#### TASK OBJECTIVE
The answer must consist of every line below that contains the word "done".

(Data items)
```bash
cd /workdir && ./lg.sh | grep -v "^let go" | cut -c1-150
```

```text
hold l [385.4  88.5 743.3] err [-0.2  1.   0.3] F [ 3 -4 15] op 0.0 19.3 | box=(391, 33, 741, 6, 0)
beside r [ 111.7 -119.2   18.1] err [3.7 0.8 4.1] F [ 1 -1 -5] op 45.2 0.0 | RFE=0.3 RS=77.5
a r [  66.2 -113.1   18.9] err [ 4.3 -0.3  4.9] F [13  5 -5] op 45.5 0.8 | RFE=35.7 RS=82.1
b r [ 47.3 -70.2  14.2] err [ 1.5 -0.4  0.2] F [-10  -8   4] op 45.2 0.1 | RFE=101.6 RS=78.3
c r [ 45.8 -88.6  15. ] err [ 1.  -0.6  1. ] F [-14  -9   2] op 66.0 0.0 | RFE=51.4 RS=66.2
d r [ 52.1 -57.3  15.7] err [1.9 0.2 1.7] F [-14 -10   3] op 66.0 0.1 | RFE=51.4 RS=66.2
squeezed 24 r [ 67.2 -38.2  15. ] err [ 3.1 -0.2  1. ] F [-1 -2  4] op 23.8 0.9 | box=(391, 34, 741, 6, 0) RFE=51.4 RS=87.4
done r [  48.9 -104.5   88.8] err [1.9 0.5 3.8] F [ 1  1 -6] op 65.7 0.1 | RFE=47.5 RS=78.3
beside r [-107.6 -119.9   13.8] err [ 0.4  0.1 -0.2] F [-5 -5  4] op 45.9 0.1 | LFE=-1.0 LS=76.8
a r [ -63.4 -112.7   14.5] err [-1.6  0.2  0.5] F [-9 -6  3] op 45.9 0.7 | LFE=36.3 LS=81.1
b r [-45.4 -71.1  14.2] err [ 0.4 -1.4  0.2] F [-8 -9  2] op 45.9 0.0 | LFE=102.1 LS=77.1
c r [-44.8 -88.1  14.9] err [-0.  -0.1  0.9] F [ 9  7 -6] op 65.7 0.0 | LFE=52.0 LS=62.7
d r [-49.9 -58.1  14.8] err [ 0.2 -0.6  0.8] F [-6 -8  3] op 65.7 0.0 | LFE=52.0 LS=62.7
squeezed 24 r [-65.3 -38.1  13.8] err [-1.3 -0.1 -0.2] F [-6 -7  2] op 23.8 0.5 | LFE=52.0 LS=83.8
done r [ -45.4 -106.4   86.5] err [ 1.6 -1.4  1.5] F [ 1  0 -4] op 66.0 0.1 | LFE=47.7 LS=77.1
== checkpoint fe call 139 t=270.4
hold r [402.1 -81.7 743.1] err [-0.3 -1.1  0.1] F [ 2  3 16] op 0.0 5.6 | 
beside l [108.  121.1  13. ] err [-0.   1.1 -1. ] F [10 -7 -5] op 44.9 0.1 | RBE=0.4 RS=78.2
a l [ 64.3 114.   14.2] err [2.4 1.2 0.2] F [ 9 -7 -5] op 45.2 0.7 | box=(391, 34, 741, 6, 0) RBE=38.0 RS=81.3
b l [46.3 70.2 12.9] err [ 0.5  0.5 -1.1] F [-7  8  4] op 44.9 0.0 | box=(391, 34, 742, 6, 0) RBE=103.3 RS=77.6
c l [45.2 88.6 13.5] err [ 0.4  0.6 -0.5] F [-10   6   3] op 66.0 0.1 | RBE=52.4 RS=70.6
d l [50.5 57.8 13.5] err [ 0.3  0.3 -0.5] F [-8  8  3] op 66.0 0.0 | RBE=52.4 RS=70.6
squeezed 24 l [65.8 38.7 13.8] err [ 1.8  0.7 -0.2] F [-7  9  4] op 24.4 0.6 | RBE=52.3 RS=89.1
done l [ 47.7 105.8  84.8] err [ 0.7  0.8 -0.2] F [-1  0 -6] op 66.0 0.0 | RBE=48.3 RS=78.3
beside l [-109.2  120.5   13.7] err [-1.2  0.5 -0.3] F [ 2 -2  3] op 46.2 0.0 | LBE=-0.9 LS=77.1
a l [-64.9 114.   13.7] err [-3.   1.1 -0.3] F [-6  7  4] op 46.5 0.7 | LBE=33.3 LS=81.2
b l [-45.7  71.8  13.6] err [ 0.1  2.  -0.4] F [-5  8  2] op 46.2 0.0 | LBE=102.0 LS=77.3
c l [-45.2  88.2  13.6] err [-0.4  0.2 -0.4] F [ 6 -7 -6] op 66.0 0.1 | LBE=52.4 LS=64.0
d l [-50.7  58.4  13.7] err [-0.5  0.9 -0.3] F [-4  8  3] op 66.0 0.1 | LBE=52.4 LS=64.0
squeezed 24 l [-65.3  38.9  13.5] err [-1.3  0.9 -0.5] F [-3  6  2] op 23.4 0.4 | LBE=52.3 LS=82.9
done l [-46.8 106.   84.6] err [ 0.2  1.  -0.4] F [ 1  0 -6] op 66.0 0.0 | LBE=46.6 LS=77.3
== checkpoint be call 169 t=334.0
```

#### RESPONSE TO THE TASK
done r [  48.9 -104.5   88.8] err [1.9 0.5 3.8] F [ 1  1 -6] op 65.7 0.1 | RFE=47.5 RS=78.3
done r [ -45.4 -106.4   86.5] err [ 1.6 -1.4  1.5] F [ 1  0 -4] op 66.0 0.1 | LFE=47.7 LS=77.1
done l [ 47.7 105.8  84.8] err [ 0.7  0.8 -0.2] F [-1  0 -6] op 66.0 0.0 | RBE=48.3 RS=78.3
done l [-46.8 106.   84.6] err [ 0.2  1.  -0.4] F [ 1  0 -6] op 66.0 0.0 | LBE=46.6 LS=77.3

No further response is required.